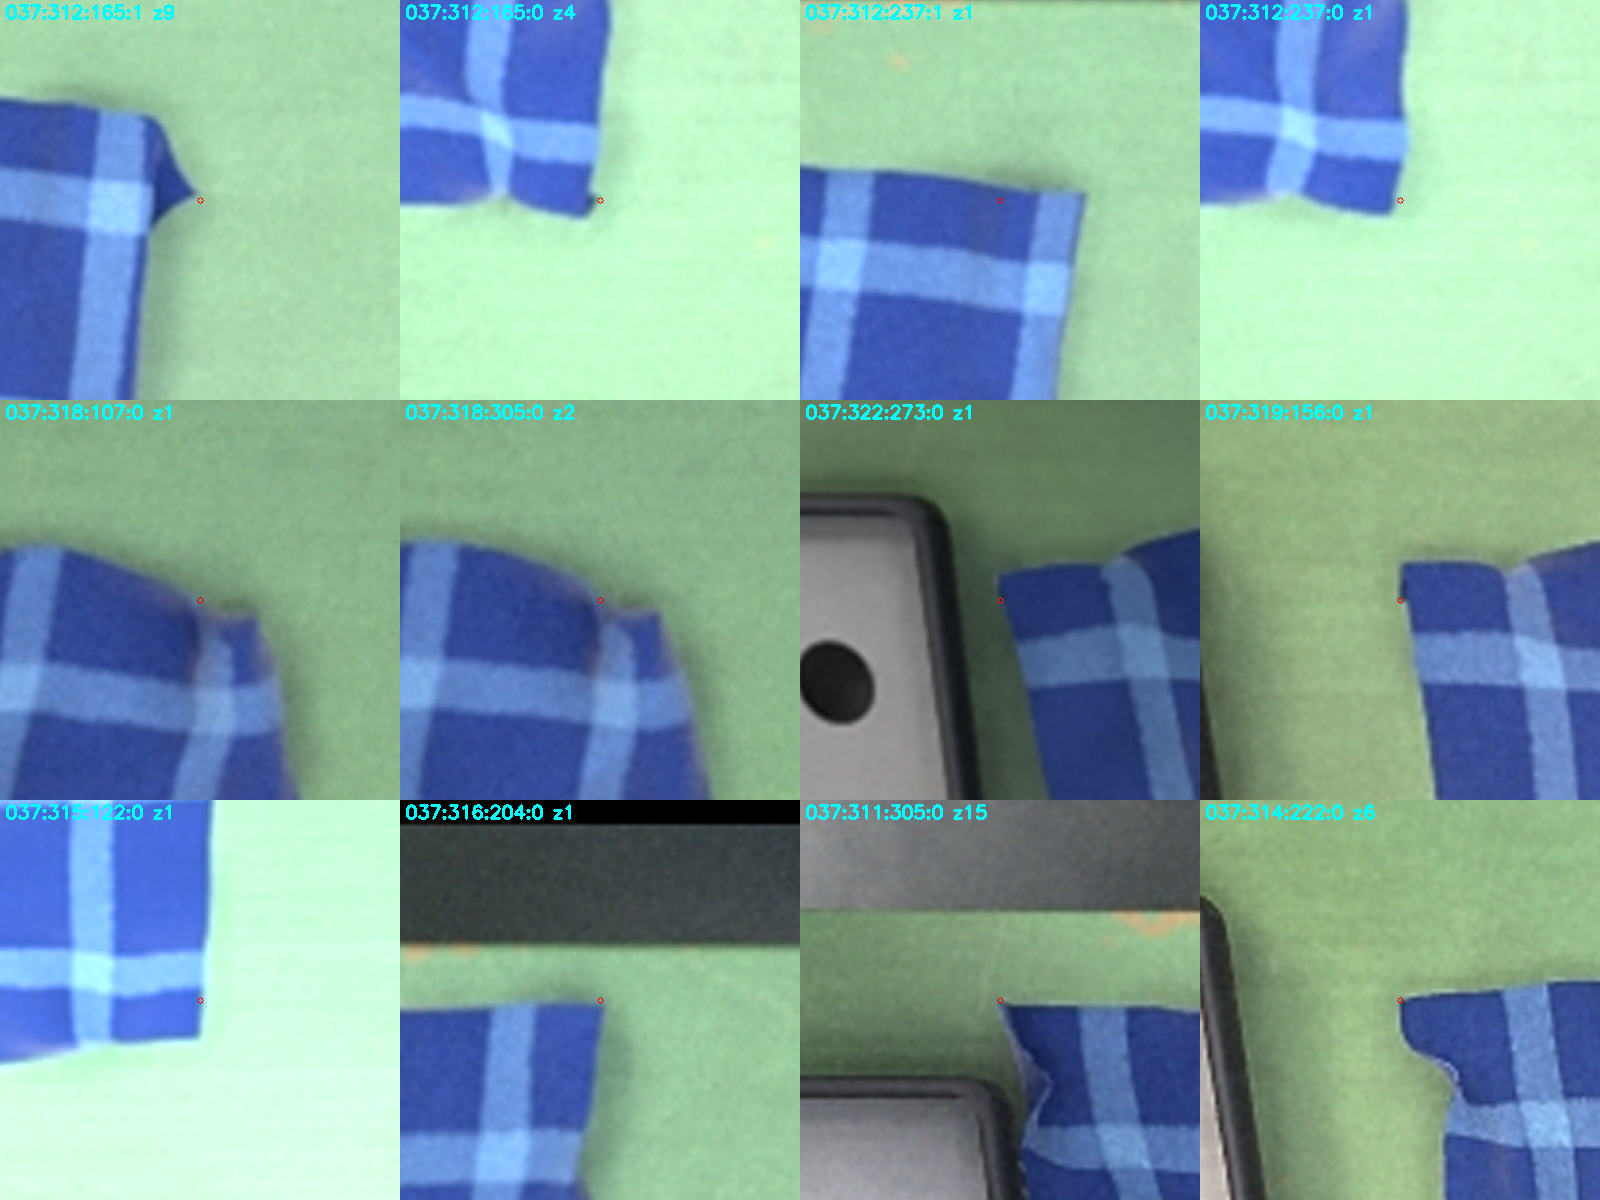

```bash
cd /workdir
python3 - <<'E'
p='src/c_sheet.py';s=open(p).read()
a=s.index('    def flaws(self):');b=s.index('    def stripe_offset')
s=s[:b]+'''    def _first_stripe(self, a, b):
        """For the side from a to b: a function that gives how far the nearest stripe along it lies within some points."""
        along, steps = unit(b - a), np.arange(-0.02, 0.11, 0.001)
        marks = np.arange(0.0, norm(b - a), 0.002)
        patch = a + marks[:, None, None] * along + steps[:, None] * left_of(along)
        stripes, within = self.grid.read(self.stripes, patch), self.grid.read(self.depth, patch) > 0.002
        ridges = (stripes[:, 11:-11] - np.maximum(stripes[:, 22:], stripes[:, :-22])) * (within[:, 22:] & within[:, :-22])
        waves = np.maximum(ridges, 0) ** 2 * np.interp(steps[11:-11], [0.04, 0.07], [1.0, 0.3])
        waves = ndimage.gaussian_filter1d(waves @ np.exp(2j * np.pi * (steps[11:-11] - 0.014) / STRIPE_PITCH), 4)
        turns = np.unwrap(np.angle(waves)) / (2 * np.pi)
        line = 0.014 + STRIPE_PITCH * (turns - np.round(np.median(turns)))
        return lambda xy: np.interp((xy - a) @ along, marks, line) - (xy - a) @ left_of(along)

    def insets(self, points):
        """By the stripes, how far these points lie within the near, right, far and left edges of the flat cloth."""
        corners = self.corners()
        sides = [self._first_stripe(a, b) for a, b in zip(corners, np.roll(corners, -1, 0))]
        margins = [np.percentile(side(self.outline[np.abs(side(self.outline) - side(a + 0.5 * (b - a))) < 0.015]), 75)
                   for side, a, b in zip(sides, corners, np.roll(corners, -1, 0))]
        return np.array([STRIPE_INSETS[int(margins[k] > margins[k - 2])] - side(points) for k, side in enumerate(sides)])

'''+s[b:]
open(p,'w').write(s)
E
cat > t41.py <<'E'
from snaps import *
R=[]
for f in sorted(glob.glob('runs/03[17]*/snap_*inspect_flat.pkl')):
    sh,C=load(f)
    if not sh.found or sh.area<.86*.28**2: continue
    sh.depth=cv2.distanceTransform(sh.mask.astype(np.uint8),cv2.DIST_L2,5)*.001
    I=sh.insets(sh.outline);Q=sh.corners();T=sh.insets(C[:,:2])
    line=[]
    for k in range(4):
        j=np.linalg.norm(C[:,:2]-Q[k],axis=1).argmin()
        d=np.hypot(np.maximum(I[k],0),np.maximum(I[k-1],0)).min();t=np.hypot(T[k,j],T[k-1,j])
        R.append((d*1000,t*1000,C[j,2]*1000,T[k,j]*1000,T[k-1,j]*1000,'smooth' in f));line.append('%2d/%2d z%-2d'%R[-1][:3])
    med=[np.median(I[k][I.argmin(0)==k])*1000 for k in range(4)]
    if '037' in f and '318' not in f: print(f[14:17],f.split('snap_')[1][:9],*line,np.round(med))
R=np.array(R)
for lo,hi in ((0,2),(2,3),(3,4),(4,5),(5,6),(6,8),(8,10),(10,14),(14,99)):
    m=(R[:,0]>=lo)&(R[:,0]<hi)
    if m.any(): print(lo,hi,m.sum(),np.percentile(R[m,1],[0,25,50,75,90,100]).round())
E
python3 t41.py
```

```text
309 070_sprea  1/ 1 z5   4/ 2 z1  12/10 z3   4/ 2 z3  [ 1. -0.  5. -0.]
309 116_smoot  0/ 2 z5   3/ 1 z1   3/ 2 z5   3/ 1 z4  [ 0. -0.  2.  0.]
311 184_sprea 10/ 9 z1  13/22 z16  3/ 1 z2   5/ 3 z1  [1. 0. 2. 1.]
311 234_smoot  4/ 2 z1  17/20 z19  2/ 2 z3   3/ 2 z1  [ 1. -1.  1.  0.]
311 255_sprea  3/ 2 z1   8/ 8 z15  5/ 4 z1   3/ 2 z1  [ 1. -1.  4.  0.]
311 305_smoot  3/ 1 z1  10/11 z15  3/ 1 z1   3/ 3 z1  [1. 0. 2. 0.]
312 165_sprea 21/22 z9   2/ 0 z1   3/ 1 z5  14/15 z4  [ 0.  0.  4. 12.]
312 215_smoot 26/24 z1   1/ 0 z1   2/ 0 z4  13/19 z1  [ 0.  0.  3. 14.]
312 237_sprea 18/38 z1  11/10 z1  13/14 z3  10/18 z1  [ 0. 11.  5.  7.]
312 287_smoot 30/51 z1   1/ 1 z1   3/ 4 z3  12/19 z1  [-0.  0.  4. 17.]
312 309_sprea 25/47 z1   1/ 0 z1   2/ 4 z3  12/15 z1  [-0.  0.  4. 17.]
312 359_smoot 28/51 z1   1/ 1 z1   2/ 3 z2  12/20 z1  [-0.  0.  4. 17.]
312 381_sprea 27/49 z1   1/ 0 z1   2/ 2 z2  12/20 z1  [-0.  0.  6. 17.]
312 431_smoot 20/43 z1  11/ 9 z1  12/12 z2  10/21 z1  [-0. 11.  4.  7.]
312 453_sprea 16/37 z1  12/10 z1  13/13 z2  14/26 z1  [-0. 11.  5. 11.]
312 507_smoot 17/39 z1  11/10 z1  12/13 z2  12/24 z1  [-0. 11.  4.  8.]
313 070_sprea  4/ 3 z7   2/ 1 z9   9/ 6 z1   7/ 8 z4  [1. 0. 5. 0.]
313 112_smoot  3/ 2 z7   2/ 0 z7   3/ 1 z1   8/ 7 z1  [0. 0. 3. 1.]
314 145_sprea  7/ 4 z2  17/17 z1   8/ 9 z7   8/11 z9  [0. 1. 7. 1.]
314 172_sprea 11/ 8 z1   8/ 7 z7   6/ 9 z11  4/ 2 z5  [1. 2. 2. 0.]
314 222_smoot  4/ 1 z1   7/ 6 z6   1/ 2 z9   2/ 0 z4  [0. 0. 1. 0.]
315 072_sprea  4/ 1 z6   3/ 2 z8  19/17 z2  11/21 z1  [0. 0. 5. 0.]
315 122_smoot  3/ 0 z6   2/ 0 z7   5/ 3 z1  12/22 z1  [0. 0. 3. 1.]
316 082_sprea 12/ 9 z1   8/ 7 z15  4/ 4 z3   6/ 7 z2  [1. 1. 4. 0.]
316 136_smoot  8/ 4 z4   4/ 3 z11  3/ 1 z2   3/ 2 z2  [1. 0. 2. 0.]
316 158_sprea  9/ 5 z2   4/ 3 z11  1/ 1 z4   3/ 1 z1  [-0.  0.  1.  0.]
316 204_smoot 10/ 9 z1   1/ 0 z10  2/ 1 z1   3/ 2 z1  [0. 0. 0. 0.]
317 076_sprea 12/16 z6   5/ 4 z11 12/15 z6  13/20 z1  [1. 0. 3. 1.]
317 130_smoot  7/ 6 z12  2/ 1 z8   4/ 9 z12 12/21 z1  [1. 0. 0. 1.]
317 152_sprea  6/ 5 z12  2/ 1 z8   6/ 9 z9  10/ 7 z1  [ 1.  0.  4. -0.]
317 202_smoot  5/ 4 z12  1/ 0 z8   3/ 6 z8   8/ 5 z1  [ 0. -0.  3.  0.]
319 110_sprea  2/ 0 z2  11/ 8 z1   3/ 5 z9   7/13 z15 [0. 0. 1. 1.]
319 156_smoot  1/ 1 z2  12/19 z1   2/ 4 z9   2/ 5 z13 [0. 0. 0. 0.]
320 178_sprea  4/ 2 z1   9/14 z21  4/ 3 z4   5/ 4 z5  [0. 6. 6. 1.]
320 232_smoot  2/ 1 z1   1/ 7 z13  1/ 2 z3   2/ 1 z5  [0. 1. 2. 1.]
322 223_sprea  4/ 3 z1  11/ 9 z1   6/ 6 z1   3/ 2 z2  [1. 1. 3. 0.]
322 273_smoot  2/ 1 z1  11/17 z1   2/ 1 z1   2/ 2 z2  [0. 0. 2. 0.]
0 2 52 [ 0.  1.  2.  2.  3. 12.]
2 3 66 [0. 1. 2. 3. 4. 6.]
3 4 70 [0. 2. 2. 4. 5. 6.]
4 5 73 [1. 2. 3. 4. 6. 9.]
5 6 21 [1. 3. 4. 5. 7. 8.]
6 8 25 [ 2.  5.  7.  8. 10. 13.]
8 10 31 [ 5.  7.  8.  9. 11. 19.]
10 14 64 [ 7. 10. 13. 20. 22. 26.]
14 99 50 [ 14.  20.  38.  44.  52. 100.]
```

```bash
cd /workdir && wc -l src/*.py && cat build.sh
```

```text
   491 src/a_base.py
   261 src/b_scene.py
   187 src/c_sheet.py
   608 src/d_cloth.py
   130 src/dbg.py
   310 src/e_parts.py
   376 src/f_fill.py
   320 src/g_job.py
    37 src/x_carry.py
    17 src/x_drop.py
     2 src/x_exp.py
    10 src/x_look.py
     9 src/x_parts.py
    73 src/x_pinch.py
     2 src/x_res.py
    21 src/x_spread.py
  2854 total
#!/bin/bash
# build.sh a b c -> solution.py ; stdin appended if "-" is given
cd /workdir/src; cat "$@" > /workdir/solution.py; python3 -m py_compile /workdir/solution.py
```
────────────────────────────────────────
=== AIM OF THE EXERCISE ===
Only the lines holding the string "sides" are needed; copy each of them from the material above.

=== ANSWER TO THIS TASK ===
        sides = [self._first_stripe(a, b) for a, b in zip(corners, np.roll(corners, -1, 0))]
                   for side, a, b in zip(sides, corners, np.roll(corners, -1, 0))]
        return np.array([STRIPE_INSETS[int(margins[k] > margins[k - 2])] - side(points) for k, side in enumerate(sides)])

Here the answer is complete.